А Ефрем тем временем спал себе беспробудно вторые сутки. Сны ему снились. Луга, обильно заросшие коневником, ромашкой, зверобоем, лопухами и прочим благоухающим разнотравьем. Где-то ржут кони. Ефрем босоногим мальчишкой бежит, бежит навстречу отцу. Отца он не видит, а видит только яркий и очень теплый и будто на ощупь мягкий свет солнца...
В этом состоянии и увез его в чемодане скоро собравшийся в обратную дорогу Николай Мироныч. Обескураженные столь быстрым отъездом сына старики упрашивали его побыть еще хотя бы денек.
– Я бы пирожков напекла тебе в дорожку, – всматривалась ему в лицо мать.
– Да ты и так напекла вон сколько, мама!..
– А то бы горяченьких-то...
– И эти еще теплые, вкусные...
Отец опускал глаза, высказывая свое:
– Может, я че лишнее сказал, ты уж не серчай. На отца обижаться нельзя. Когда теперь приедешь-то? Помру, дак хоронить смотри приезжайте, одной старухе тяжело будет...
– Да живи ты еще, пап...
– Нет уж, видно, хватит, пожил... И то ты уж вон, а тоже седой стаешь.

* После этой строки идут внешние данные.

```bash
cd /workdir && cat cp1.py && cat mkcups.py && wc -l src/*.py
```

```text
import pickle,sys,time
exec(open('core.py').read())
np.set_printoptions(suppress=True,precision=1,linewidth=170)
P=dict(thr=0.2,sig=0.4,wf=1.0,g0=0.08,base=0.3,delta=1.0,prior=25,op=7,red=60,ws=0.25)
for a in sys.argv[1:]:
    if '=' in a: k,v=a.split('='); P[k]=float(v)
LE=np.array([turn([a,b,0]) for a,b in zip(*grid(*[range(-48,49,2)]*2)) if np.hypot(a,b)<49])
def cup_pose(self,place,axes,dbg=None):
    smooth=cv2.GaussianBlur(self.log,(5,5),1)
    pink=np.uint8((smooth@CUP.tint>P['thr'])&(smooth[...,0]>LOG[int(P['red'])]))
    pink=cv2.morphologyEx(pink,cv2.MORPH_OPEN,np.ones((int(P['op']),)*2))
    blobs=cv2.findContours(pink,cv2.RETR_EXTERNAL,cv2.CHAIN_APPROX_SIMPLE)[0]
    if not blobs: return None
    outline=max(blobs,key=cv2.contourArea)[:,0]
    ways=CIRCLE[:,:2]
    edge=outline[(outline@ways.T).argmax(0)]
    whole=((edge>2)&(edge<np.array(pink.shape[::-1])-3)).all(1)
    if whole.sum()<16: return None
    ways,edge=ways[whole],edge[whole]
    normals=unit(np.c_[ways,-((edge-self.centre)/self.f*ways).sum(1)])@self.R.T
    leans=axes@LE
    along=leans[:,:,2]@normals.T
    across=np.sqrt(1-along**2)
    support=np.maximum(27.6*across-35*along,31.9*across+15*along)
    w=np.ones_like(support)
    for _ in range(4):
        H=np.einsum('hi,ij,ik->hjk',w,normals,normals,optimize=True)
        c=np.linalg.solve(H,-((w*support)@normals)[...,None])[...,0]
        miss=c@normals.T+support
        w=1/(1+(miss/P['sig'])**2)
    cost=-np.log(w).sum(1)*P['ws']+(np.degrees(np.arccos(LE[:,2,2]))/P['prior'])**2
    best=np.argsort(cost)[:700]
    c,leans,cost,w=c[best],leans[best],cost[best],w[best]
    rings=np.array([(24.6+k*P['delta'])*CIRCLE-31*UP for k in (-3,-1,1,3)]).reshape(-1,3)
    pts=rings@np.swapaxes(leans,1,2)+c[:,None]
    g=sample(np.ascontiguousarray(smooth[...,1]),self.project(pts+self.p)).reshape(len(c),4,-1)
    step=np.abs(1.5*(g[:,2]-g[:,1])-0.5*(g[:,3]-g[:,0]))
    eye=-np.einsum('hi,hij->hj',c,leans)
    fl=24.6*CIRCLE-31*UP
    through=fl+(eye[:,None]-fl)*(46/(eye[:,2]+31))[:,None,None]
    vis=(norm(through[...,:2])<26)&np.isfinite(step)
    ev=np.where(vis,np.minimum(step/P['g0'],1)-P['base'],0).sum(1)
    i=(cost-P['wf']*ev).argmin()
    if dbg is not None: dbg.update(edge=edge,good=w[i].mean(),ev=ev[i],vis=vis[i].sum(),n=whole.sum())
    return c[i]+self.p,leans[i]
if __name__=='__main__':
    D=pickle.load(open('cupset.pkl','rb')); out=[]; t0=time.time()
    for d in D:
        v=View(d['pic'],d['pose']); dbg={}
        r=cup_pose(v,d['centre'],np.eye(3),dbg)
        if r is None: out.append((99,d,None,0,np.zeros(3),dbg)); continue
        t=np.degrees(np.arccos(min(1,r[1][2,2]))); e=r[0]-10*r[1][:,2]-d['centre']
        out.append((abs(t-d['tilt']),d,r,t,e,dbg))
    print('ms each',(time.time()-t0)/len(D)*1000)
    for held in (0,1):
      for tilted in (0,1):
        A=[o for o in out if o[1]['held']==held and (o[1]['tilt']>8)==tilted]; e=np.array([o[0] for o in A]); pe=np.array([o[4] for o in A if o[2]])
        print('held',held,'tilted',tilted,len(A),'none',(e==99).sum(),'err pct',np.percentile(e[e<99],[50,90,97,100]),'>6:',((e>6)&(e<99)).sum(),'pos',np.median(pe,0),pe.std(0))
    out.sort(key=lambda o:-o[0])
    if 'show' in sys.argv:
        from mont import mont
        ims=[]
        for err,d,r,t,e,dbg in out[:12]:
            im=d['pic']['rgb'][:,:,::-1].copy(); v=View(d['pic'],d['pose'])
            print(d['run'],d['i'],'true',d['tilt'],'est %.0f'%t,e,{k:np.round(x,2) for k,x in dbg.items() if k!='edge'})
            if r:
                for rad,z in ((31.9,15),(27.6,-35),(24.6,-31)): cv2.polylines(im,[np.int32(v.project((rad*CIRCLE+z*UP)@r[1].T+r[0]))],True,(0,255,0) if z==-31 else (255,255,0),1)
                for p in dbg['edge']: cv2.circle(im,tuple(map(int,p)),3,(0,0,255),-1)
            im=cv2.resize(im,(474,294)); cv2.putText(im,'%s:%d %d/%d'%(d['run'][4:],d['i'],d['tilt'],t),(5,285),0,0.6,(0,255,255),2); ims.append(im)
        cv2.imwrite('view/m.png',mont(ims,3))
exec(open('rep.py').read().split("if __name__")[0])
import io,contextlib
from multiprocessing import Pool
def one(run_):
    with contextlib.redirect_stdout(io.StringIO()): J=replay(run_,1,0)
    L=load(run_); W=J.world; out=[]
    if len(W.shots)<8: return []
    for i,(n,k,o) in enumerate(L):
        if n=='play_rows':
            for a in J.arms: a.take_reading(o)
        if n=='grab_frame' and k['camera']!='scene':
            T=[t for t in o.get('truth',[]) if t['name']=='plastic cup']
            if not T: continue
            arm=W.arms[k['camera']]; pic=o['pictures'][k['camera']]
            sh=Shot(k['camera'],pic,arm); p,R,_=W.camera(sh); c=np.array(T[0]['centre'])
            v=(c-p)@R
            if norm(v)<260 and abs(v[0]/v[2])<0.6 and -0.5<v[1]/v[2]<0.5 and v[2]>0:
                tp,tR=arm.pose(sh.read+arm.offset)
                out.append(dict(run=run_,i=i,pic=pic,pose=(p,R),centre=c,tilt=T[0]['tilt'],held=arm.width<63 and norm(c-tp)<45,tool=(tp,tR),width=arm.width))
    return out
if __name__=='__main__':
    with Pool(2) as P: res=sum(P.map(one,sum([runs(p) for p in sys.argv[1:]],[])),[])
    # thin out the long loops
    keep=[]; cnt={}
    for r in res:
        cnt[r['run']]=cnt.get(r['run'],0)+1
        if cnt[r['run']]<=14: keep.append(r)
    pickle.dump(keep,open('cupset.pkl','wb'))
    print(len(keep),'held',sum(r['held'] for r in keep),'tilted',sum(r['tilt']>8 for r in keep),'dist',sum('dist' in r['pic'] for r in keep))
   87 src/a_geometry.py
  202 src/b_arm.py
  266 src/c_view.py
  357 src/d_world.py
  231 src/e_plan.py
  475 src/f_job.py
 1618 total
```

Мать на этот случай не забывает свой уже давний наказ:
– Давай ищи себе пару, хватит одному-то гулять...
Ефрем Ефремыч перед пробуждением – уже в городе, в однокомнатной квартире Николая Мироныча – особенно ярко витал во снах. То они всей семьей строили дом: он, мальчишкой, бегает за всеми, старается помочь, его шпыняют, но он все равно вертится, подсобляет таскать бревна, хворост, солому. А вот они уже все вместе зовут давно умершего их дедушку поселиться первым в новом дому: «Дедушка Сирин, просим тебя! И тут оставайся, и с нами пойдем. Будь в нашем доме набольшим...» А потом пожар. Весь дом внезапно объяло пламенем, и все вроде бы успели из дома выскочить, только дедушка Сирин остался... От пламени было жарко и душно...
С этим сном и проснулся Ефрем Ефремыч и сразу обнаружил себя не дома. Заметался было, да куда там. Темно, закрыто наглухо. «Это меня Николка в чемодане, знать, увез в окаянный город, – потыкавшись по углам, смекнул наконец Ефрем Ефремыч. – Вот попал дак попал... Нет ли где какой щелочки?...» И он начал ощупывать чемодан изнутри, постукивать, царапать...
Странные эти звуки и привлекли внимание Николая Мироныча. Уже чувствуя какую-то их необычайность, он извлек чемодан из шифоньера. На какое-то время все затихло. Открывать крышку Николай Мироныч не спешил, наоборот – придавил ее ладонью и, затаив дыхание, наклонился поближе. И вот не прошло, наверное, и минуты, как вдруг явно и громко изнутри постучали. Николай Мироныч вздрогнул, рванулся было открыть чемодан, но вместо этого еще сильней надавил обеими руками на крышку.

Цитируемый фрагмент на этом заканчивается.